By PAULA OLIVER
Carter Holt Harvey's revamped Kinleith pulp and paper mill will shut on Thursday, as the company fights to hold prices steady in sinking international markets.
The Tokoroa mill, which has just come through a $300 million revamp to increase its capacity, is to close for six days.
Pulp and Paper chief executive Kent Blumberg said demand for the mill's products was falling internationally, but most severely in Asia. He could not remember another time that the entire mill had taken market-related downtime.
Carter Holt has taken the option to close because worldwide stocks of both pulp and linerboard are high, and prices would be adversely affected if producers continued at their normal rate.
"We won't put ourselves in the position of making product for which we don't have orders," Mr Blumberg said. "We are not alone in doing this, but we can't hold out any longer to be frank."
Mr Blumberg would not be drawn on how much the shutdown would cost Carter Holt, but did say it was far less than the cost of continuing production.
On any given day, Kinleith produces 850 tonnes of linerboard and other products which can be used in corrugated boxes, and 800 tonnes of market pulp.
It had also been making products it would not normally produce in an attempt to keep the mill running, but that avenue has now been exhausted.
The mill employs 750 staff, and exports most of its market pulp to Asia. Its linerboard products are sold within New Zealand and Australia, and some are shipped to Asia.
Demand for linerboard in Asia had been decreasing for months, Mr Blumberg said, while pulp demand was weak globally.
It was impossible to say when the markets might pick up, but the situation could change extremely quickly, he said. Should the US economy slow, a further negative effect would be felt here. But China could pick up following the New Year celebration.
Credit Suisse First Boston forestry analyst Andrew Mortimer said the shutdown was to be expected, and it was a good move.
"You're seeing a decline in demand for both linerboard and pulp, and they are just following the North American practice where everyone's taking 3 to 5 per cent downtime," he said. "It's a good sign - we are seeing some rational play within the industry, which has been a long time coming."
Traditionally, Mr Blumberg said, the pulp and paper industry had earned a reputation of running all the time regardless of demand. Consequently prices had swung dramatically as supply and demand shifted, and that was part of the reason that share prices in the industry were so undervalued.

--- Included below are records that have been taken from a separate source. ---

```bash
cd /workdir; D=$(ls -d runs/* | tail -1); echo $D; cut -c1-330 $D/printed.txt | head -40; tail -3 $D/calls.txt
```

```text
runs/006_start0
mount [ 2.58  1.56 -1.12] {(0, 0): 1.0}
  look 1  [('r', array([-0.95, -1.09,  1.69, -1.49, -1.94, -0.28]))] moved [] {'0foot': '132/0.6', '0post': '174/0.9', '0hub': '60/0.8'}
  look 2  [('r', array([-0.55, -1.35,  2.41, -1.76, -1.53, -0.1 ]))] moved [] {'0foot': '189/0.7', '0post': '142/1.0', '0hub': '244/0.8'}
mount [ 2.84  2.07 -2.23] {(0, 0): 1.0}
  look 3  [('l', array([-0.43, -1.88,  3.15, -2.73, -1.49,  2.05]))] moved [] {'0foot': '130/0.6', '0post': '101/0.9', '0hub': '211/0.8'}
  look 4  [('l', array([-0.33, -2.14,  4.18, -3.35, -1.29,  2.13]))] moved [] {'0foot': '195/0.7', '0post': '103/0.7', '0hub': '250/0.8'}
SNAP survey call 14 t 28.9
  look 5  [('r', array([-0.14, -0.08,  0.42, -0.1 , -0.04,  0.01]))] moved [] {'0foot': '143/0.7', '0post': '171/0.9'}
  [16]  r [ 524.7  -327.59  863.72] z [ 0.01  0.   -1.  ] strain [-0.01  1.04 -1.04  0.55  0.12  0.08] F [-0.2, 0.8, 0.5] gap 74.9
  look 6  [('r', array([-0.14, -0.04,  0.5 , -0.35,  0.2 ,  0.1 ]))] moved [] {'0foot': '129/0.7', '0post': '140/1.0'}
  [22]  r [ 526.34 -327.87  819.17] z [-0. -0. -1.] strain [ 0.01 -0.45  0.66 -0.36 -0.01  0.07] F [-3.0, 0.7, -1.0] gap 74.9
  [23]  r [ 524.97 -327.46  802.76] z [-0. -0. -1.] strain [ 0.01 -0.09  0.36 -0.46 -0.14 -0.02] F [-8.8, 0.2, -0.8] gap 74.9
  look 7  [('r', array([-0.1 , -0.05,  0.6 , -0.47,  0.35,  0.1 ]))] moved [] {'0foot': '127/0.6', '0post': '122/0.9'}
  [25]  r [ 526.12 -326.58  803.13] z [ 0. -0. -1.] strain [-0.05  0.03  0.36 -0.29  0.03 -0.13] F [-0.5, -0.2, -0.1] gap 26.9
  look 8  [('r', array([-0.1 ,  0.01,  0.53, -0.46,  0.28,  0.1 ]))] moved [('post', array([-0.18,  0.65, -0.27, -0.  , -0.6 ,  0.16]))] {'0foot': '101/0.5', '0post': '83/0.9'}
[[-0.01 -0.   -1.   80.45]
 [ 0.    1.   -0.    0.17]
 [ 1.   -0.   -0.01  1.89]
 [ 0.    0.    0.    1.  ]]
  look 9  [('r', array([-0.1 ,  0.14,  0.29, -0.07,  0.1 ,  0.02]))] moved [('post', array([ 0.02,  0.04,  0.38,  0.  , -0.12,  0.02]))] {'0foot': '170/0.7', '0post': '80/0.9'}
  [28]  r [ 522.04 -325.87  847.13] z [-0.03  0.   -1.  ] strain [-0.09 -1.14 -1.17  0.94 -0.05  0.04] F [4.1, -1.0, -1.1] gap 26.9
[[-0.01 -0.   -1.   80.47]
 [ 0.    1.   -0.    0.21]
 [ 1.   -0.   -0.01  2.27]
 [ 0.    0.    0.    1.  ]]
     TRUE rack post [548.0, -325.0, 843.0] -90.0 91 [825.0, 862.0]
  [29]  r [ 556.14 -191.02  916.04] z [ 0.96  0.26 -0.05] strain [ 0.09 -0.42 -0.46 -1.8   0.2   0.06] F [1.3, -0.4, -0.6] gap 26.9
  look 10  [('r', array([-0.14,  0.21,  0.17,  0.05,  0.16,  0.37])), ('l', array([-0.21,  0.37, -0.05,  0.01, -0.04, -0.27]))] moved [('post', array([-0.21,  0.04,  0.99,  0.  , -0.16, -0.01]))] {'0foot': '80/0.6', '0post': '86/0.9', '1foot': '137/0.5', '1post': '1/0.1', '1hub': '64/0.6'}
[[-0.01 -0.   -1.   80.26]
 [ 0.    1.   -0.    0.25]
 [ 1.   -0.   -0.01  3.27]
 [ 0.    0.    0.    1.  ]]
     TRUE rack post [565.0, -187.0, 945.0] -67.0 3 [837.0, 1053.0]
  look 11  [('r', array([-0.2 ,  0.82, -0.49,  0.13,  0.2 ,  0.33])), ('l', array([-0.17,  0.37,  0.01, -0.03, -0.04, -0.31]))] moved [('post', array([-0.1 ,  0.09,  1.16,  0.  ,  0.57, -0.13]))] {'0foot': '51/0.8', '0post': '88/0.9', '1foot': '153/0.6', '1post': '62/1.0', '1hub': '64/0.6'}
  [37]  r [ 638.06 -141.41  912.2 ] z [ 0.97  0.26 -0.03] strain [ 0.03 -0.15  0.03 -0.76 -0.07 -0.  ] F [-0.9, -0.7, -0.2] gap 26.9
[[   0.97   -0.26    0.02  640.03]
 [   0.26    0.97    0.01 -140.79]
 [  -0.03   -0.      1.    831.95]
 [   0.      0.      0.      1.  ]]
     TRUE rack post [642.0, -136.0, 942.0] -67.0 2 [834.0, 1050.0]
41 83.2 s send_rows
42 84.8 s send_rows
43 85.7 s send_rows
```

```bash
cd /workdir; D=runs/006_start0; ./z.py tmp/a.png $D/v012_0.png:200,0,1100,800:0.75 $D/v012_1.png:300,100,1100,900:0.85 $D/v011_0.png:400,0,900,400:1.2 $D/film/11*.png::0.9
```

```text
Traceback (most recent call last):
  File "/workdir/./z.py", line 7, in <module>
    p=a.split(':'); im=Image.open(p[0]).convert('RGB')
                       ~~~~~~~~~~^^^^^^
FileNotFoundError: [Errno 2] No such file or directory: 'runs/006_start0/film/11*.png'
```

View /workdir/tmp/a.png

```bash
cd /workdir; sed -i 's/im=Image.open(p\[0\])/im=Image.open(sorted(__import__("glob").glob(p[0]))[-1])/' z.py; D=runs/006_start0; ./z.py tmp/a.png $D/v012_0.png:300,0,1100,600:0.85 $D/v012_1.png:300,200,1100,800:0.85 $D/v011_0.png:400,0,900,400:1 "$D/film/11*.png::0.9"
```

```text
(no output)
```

But globally that trend is changing. Norwegian paper giant Norske Skog, which owns the Tasman Pulp and Paper mill in Kawerau, has reduced its international pulp production in recent weeks. Carter Holt's parent company International Paper has done the same.
Kinleith staff have objected to the shutdown, because they are being asked to take the week as annual leave. Engineering, Printing and Manufacturing Union national secretary Andrew Little said legal action had been planned seeking an injunction against the mill's closure, but that was now unlikely before Thursday.
Mr Blumberg said pulp businesses worldwide focused on an index known as the Norscan - a North American and Scandinavian measure of how much pulp is sitting in warehouses. That number now sits at about 1.8 million tonnes - well above the balance point of 1.5 million tonnes.
"Inventories of linerboard are high in our mill, and we don't have any orders for the last week of this month," he said. "We've simply got no place to put anything."
Carter Holt is due to release its third-quarter result tomorrow and analysts are picking a fall in profit after a surging first half.
Mr Blumberg would not rule out further downtime at Kinleith if markets did not pick up.